Barnes M J, Constable B J, Morton L F, Royce P M
Biochem J. 1974 May;139(2):461-8. doi: 10.1042/bj1390461.
The effect of age on the extent of hydroxylation of lysine and proline both generally and at certain specific sites in collagens from bone, skin and tendon was examined in the chick from the 14-day embryo to the 18-month-old adult. For all collagens there was a marked fall in the overall extent of hydroxylation of lysine with increasing age in both alpha(1) and alpha(2) chains, this fall occurring mostly in a relatively short period immediately after hatching. Hydroxylation of lysine declined to a constant value which, as expected, differed appreciably for each collagen and was considered to be characteristic of the collagen according to its tissue of origin. Hydroxylation of lysine in the N-terminal, non-helical telopeptide region of both alpha(1) and alpha(2) chains, which is important with regard to cross-linking, was relatively high in embryonic collagens. There was, however, a rapid loss of hydroxylation at these sites in skin collagen, occurring both during development of the embryo and in the period immediately after hatching. In contrast some hydroxylation at these sites persisted in bone and tendon collagens and, as judged by examination of peptide alpha(1)-CB1, appeared to reach a constant value in time of about 33% in bone and about 15% in tendon collagen. The actual extent of hydroxylation of lysine in the N-terminal telopeptides and the size of the changes in these values with age appeared to be unrelated to the corresponding whole-chain values, and it is suggested therefore that hydroxylation of telopeptidyl lysine may be under separate enzymic control. The increased hydroxylation of lysine in the embryo was accompanied by only minimal changes in proline hydroxylation, which was very slightly increased in embryonic bone and tendon collagens. Increased hydroxylation of proline in the embryo was, however, readily observed in peptide alpha(1)-CB2 from the helical region of tendon collagen. This hydroxylation was close to the theoretical maximum, in contrast with that observed in post-embryonic tendon, where hydroxylation was incomplete, as in rat tendon (Bornstein, 1967), only four on average, of the six susceptible proline residues being hydroxylated.
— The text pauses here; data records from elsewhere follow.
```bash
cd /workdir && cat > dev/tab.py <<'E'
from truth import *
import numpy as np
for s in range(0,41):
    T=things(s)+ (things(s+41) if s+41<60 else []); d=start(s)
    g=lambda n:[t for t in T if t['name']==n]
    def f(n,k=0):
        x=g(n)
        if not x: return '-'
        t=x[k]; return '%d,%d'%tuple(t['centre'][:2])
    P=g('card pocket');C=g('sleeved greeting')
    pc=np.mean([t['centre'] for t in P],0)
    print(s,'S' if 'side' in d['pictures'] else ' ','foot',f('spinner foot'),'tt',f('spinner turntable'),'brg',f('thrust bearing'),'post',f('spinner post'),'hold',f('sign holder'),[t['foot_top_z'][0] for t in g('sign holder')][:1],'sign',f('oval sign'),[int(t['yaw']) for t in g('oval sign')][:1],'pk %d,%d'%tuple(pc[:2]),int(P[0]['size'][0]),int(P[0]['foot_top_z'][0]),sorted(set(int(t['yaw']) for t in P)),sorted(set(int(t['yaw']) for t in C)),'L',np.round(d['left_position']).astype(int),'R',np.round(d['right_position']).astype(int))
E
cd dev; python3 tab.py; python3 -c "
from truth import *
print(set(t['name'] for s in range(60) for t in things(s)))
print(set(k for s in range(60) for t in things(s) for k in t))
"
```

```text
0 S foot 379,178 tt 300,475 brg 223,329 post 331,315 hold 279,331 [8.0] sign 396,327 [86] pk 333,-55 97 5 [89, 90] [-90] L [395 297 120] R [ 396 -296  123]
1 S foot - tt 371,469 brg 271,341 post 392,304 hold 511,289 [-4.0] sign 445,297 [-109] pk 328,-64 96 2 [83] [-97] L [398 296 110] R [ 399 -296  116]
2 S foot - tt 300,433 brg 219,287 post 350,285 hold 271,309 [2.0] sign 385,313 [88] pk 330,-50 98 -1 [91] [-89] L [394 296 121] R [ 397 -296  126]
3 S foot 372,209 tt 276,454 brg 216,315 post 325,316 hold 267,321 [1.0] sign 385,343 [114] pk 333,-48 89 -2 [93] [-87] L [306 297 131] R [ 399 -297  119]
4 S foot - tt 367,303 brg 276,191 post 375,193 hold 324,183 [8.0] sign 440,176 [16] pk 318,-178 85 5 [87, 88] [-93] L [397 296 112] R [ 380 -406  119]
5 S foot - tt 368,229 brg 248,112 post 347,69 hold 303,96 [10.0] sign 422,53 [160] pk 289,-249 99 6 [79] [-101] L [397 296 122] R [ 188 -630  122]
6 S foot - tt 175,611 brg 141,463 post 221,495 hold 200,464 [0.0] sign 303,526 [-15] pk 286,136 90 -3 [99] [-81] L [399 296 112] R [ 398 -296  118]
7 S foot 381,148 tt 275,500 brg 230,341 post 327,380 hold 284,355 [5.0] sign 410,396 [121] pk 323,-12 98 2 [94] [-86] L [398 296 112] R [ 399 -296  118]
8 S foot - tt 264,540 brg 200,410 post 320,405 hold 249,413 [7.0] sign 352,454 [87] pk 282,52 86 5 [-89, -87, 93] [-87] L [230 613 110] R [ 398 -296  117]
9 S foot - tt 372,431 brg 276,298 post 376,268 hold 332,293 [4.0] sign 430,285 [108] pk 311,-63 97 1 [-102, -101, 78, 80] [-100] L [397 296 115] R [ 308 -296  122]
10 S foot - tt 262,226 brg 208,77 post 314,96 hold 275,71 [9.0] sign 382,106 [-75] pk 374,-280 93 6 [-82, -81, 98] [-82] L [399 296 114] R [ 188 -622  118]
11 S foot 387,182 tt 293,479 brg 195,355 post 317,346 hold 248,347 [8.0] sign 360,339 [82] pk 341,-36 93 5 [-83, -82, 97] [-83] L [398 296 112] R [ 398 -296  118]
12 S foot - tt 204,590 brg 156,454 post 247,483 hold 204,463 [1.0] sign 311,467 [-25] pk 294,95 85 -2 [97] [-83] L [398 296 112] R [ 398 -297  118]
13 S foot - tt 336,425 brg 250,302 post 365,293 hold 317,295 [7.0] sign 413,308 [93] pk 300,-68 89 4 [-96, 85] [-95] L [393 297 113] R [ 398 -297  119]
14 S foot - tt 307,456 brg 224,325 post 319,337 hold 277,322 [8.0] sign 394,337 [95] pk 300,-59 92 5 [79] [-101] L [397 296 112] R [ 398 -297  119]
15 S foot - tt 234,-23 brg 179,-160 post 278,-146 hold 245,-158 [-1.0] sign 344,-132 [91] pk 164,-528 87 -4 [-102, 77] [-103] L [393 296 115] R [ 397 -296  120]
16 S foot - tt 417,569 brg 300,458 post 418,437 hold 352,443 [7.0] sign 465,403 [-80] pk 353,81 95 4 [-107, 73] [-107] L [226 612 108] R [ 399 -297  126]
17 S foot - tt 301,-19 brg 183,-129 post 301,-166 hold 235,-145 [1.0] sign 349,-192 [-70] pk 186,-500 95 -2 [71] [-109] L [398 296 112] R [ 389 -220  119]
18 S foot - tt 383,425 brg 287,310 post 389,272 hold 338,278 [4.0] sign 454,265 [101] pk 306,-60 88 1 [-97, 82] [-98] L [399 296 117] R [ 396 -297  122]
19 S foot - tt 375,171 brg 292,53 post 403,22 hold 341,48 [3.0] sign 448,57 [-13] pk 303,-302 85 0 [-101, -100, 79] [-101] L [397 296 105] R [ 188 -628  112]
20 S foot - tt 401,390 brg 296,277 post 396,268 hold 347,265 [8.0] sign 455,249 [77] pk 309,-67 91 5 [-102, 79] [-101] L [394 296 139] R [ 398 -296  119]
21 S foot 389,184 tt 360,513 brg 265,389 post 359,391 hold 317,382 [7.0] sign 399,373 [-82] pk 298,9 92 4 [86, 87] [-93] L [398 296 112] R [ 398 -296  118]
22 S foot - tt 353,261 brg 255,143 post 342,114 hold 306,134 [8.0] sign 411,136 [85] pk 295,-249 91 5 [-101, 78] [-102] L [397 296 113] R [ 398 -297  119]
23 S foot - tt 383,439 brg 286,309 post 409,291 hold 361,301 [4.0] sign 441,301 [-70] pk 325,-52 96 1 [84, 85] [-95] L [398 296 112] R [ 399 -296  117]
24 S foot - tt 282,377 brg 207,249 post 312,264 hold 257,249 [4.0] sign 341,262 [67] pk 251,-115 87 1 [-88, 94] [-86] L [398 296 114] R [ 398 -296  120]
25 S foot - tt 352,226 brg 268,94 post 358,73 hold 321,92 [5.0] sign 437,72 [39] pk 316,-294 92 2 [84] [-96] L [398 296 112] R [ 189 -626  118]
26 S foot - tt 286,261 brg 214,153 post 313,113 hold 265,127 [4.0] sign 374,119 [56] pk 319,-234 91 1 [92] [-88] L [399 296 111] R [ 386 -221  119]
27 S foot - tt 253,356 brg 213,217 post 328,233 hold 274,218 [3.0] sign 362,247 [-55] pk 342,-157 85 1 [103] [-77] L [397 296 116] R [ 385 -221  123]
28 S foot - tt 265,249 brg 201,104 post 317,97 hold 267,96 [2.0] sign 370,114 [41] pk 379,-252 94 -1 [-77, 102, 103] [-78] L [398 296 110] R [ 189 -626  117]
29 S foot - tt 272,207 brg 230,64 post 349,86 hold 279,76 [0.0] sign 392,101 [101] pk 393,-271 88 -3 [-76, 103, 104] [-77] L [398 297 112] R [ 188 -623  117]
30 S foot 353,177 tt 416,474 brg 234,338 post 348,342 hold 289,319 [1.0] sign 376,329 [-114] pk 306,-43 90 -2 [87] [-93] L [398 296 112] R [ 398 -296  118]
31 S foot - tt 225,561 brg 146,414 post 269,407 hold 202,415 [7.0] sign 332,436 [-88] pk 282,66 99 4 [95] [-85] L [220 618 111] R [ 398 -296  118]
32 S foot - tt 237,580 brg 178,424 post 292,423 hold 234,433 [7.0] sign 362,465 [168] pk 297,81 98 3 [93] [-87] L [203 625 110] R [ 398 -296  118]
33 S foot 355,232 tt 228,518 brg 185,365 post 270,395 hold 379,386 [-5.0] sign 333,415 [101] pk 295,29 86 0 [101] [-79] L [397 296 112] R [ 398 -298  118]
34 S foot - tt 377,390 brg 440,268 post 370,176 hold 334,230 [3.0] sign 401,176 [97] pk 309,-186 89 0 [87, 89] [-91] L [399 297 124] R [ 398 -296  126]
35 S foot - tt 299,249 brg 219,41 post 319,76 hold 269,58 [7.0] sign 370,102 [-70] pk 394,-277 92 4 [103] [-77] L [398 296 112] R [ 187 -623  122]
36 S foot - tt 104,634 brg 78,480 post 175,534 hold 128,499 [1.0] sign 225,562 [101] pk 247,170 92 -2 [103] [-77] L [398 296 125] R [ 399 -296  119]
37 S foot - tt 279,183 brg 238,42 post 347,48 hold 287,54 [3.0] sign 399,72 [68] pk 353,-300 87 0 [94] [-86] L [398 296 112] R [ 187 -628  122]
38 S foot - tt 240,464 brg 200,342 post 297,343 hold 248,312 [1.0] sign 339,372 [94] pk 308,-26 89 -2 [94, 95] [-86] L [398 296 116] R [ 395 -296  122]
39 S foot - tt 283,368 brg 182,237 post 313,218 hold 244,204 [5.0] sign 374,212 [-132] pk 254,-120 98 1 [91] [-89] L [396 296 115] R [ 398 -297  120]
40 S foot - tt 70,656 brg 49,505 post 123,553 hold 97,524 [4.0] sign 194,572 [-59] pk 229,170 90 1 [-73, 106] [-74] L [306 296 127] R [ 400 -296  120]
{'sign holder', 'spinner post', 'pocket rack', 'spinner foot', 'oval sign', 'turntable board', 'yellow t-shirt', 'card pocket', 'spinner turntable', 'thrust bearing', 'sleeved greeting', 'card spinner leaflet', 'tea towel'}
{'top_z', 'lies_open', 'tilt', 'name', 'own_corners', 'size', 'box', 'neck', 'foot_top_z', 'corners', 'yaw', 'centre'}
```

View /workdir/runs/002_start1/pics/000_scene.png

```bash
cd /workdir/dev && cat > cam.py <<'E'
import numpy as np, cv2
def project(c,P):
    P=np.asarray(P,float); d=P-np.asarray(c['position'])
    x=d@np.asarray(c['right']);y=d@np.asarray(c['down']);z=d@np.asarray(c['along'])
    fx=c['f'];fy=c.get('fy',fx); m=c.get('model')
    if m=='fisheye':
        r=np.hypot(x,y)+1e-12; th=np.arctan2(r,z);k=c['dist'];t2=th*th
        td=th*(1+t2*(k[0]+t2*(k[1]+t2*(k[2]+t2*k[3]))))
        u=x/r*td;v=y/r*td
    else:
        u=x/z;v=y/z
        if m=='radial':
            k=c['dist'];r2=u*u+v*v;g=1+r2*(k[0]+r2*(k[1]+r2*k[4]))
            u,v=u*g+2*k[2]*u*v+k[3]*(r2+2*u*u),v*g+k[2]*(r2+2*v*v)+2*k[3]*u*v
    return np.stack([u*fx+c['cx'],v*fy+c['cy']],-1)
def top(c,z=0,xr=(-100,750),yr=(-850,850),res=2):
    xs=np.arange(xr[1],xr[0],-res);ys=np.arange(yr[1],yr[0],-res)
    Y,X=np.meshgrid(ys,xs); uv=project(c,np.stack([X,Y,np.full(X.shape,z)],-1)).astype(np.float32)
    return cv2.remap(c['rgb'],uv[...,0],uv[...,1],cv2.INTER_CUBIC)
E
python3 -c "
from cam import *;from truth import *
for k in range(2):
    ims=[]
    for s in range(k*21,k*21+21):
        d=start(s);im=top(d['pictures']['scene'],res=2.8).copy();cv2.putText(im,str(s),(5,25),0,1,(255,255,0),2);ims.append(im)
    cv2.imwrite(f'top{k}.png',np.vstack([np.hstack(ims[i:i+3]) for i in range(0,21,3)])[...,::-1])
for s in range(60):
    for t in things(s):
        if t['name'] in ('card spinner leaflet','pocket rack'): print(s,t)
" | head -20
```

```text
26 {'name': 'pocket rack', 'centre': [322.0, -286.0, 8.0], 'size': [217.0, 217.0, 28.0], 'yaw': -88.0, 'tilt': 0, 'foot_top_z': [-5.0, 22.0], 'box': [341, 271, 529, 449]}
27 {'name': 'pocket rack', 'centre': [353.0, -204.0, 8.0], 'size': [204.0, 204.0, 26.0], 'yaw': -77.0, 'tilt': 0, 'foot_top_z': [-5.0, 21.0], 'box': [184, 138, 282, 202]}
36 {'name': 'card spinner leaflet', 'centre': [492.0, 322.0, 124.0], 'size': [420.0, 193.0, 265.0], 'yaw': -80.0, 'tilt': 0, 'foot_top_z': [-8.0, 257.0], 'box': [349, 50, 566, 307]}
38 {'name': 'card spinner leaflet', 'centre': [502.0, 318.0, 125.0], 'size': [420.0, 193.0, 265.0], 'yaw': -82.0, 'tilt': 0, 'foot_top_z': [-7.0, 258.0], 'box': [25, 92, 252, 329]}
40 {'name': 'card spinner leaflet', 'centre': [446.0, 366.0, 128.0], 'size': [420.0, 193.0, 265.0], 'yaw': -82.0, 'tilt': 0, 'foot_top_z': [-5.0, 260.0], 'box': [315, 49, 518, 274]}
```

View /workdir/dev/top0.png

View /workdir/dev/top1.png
研究了从14天胚胎期到18个月成年期的雏鸡中,年龄对赖氨酸和脯氨酸羟基化程度的影响,包括总体影响以及在来自骨骼、皮肤和肌腱的胶原蛋白中某些特定位点的影响。对于所有胶原蛋白,随着年龄增长,α(1)链和α(2)链中赖氨酸的总体羟基化程度均显著下降,这种下降主要发生在孵化后的相对短时间内。赖氨酸的羟基化程度下降至一个恒定值,正如预期的那样,每种胶原蛋白的该值明显不同,并被认为是根据其来源组织的胶原蛋白的特征。α(1)链和α(2)链的N端非螺旋端肽区域中赖氨酸的羟基化,在交联方面很重要,在胚胎胶原蛋白中相对较高。然而,在皮肤胶原蛋白中,这些位点的羟基化在胚胎发育期间和孵化后的一段时间内迅速丧失。相比之下,这些位点在骨骼和肌腱胶原蛋白中仍有一些羟基化,通过对肽α(1)-CB1的检测判断,在骨骼中似乎在约33%的时间达到恒定值,在肌腱胶原蛋白中约为15%。N端端肽中赖氨酸的实际羟基化程度以及这些值随年龄的变化大小,似乎与相应的整条链的值无关,因此表明端肽赖氨酸的羟基化可能受单独的酶控制。胚胎中赖氨酸羟基化增加的同时,脯氨酸羟基化仅有最小变化,在胚胎骨骼和肌腱胶原蛋白中略有增加。然而,在来自肌腱胶原蛋白螺旋区域的肽α(1)-CB2中很容易观察到胚胎中脯氨酸羟基化增加。这种羟基化接近理论最大值,与胚胎后肌腱中观察到的情况形成对比,在胚胎后肌腱中,羟基化不完全,如在大鼠肌腱中(伯恩斯坦,1967年),六个易被羟基化的脯氨酸残基平均只有四个被羟基化。